This spring the American Psychiatric Association, after more the 8 years of delays, released the 5th version of the DSM, the DSM 5! Being such an important document in the field, all clinicians need to learn it, and it makes sense for most mental health professionals to buy a copy. What will this book run you? $200!

Ok, ok. $200 is a lot, but I get it. It’s an important book, no one has had to buy a new one since 1998 (ish) when the DSM-4TR came out, and the APA needs to recoup its 15 years of inefficiencies in publishing this thing. Fine.

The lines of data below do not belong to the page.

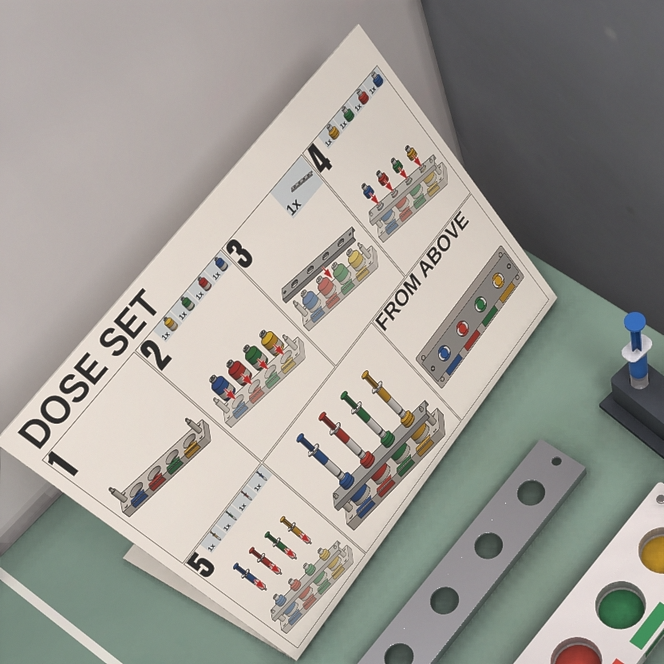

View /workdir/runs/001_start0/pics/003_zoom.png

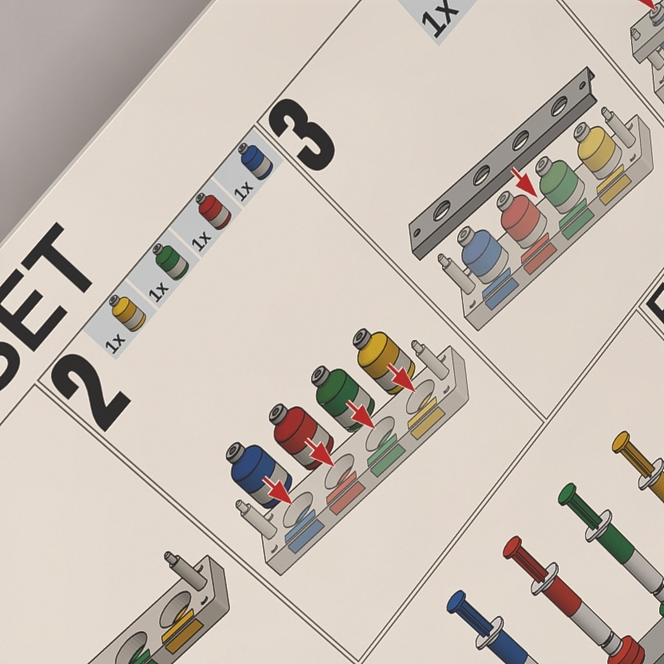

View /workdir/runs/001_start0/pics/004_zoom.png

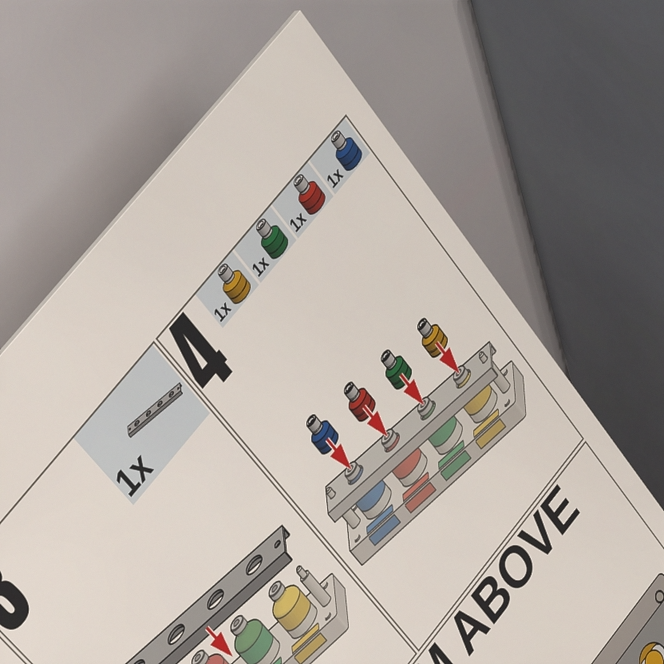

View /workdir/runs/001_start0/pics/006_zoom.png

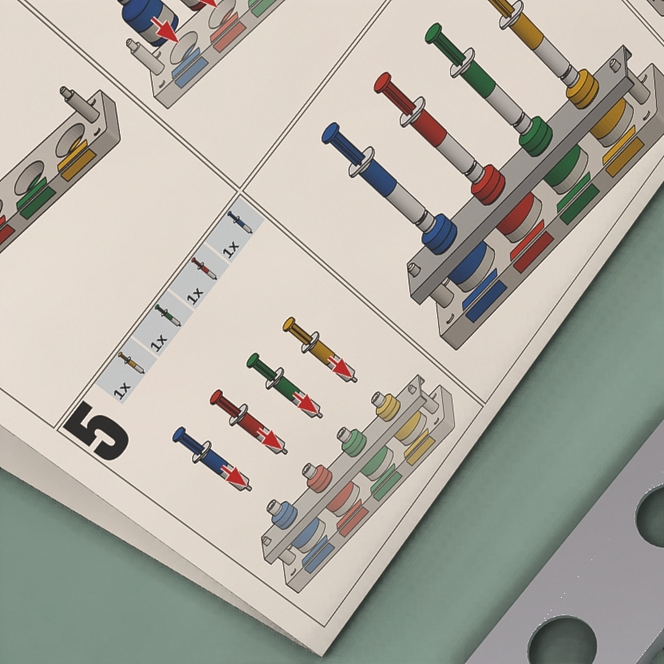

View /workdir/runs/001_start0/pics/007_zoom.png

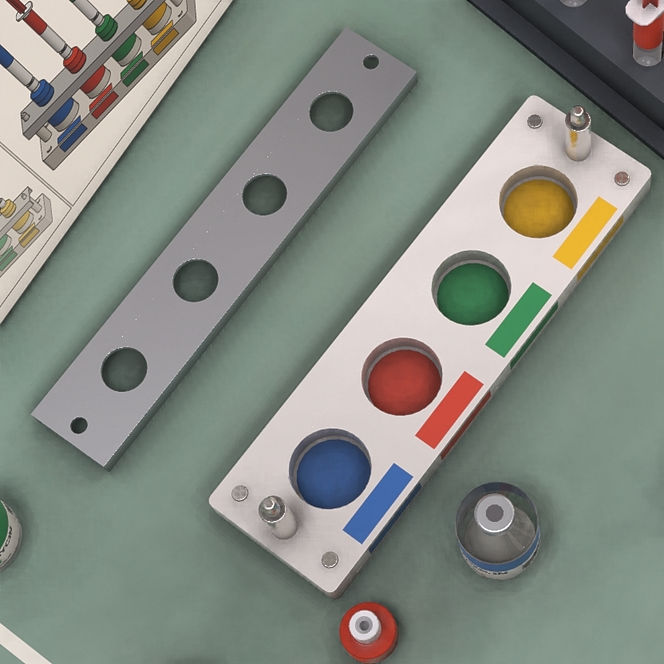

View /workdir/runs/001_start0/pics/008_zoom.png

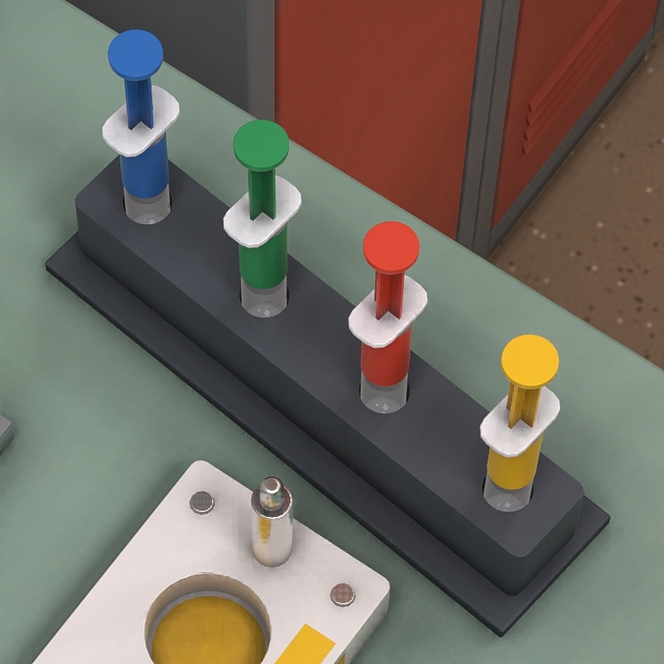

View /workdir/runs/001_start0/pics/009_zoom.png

You know what, on second thought, I’ll let the undergrads buy the ‘text book’ version, I’m just going to pick up this LITTLE, TINY, BITTY, POCKET-SIZED desk reference CLIFF NOTES version here….

$70!?!? Are you freaking kidding me?? Look at the thing!

If you had super-human eyesight you would see that the price tag reads $69.00

This book is going to stay where it belongs, on the shelf at Barnes and Noble. I’ll get the information I need off the interweb and buy a copy of the manual for $20 at the end of next semester when every undergrad is hocking his/her copy on Amazon.

Thanks for forever pissing everyone off, American Psychiatric Association.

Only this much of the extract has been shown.